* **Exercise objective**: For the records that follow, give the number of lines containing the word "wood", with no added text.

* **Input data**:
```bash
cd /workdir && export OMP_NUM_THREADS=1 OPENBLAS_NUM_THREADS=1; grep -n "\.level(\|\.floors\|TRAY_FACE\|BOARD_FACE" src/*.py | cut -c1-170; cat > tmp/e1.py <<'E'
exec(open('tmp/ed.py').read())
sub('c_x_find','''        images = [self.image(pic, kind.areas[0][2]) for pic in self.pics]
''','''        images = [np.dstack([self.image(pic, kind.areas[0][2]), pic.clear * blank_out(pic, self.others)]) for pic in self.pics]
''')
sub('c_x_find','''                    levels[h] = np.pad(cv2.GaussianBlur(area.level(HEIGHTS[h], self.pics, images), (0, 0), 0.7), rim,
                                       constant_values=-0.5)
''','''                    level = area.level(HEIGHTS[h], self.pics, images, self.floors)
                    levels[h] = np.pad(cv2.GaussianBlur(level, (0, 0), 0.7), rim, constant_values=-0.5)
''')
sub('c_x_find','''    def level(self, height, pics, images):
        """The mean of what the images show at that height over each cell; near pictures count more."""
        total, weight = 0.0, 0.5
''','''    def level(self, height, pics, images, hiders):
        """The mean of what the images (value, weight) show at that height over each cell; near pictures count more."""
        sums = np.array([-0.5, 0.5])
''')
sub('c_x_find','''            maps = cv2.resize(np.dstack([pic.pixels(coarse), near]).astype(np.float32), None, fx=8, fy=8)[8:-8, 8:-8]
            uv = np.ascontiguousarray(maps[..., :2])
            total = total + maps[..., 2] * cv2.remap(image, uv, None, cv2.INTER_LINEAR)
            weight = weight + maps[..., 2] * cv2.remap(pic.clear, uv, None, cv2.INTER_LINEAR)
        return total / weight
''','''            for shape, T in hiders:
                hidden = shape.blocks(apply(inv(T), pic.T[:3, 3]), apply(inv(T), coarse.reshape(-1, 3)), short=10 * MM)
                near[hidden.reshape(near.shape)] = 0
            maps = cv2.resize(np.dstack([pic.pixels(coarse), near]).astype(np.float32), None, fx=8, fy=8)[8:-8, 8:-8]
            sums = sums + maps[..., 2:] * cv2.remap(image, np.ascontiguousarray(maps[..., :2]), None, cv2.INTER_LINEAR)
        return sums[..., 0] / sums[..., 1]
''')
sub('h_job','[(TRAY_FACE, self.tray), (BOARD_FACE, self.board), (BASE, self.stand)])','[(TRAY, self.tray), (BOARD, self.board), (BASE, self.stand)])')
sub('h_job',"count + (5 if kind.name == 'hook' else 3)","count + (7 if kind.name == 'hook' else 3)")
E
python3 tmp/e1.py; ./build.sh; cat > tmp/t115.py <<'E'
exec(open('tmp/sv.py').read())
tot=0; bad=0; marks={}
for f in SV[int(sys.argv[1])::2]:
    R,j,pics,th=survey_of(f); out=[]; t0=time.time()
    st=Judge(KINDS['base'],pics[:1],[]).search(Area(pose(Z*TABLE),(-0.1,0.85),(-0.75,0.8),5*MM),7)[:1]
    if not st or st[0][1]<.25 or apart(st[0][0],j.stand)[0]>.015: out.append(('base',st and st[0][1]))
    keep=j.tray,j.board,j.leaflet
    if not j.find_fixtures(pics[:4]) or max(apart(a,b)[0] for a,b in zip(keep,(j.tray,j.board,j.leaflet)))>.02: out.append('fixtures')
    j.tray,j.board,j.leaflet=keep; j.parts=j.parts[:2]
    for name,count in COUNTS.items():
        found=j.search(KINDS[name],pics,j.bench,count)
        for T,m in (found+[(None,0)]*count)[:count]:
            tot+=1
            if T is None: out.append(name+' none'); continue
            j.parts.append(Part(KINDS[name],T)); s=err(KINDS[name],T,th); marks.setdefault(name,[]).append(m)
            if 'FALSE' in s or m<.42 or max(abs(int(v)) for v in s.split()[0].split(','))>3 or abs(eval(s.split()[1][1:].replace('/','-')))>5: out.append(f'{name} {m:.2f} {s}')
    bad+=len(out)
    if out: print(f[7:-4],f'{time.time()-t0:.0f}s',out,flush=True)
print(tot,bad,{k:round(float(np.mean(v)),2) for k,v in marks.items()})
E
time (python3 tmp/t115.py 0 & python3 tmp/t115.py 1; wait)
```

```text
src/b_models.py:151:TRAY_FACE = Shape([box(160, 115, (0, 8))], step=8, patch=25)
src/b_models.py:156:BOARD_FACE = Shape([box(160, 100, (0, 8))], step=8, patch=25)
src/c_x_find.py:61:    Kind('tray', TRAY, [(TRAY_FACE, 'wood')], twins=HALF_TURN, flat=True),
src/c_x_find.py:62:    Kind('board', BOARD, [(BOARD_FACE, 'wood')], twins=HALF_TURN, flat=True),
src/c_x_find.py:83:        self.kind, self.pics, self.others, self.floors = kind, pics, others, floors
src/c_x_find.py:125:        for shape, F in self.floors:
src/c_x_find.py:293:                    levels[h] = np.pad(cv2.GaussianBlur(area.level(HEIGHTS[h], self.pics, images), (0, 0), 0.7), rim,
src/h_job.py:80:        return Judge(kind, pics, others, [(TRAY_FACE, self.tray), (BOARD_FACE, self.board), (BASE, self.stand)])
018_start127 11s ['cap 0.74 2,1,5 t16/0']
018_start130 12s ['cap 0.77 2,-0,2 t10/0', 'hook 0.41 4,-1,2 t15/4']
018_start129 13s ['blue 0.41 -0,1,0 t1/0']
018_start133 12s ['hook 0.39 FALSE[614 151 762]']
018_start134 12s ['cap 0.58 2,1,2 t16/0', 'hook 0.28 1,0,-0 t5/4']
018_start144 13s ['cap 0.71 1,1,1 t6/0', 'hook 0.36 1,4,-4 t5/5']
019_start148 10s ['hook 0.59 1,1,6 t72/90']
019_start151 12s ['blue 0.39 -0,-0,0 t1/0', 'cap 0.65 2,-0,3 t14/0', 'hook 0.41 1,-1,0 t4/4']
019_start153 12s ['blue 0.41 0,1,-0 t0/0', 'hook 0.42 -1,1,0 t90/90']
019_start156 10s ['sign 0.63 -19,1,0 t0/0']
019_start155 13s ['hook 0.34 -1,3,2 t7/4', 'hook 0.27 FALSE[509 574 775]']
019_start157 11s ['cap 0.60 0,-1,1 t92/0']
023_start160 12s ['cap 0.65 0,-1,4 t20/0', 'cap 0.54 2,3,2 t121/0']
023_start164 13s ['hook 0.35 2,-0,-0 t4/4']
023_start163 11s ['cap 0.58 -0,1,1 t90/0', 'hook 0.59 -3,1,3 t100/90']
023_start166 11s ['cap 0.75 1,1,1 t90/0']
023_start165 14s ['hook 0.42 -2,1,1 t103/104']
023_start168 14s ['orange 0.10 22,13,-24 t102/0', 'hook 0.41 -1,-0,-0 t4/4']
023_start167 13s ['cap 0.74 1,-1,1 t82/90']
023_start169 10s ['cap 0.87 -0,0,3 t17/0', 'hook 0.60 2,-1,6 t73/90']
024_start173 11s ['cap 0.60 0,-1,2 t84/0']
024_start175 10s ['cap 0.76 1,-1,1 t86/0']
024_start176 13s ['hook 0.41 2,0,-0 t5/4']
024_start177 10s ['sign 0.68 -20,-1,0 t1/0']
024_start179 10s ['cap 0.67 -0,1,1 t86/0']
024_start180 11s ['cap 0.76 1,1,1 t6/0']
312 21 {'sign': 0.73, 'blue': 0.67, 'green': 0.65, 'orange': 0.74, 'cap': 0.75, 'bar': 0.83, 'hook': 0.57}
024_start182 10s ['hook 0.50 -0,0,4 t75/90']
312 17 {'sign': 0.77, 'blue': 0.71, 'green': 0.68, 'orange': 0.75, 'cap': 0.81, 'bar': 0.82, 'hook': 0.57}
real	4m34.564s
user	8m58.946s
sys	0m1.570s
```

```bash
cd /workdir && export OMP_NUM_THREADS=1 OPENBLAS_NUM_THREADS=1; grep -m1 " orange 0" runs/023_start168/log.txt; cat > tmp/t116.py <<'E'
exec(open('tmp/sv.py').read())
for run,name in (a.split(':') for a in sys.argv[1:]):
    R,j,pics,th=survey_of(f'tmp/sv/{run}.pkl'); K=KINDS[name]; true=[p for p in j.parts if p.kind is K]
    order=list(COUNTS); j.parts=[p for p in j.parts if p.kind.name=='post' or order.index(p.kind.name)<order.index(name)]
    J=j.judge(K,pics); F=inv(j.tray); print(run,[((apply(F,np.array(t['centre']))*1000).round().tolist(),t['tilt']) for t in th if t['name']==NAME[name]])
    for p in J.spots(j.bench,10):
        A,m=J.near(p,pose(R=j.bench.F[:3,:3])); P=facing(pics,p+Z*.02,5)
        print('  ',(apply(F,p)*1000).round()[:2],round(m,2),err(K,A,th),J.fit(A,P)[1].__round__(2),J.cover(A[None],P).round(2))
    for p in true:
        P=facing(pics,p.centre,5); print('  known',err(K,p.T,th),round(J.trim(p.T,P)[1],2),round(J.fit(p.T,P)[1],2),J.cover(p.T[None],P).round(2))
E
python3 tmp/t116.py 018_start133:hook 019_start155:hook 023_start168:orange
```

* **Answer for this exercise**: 2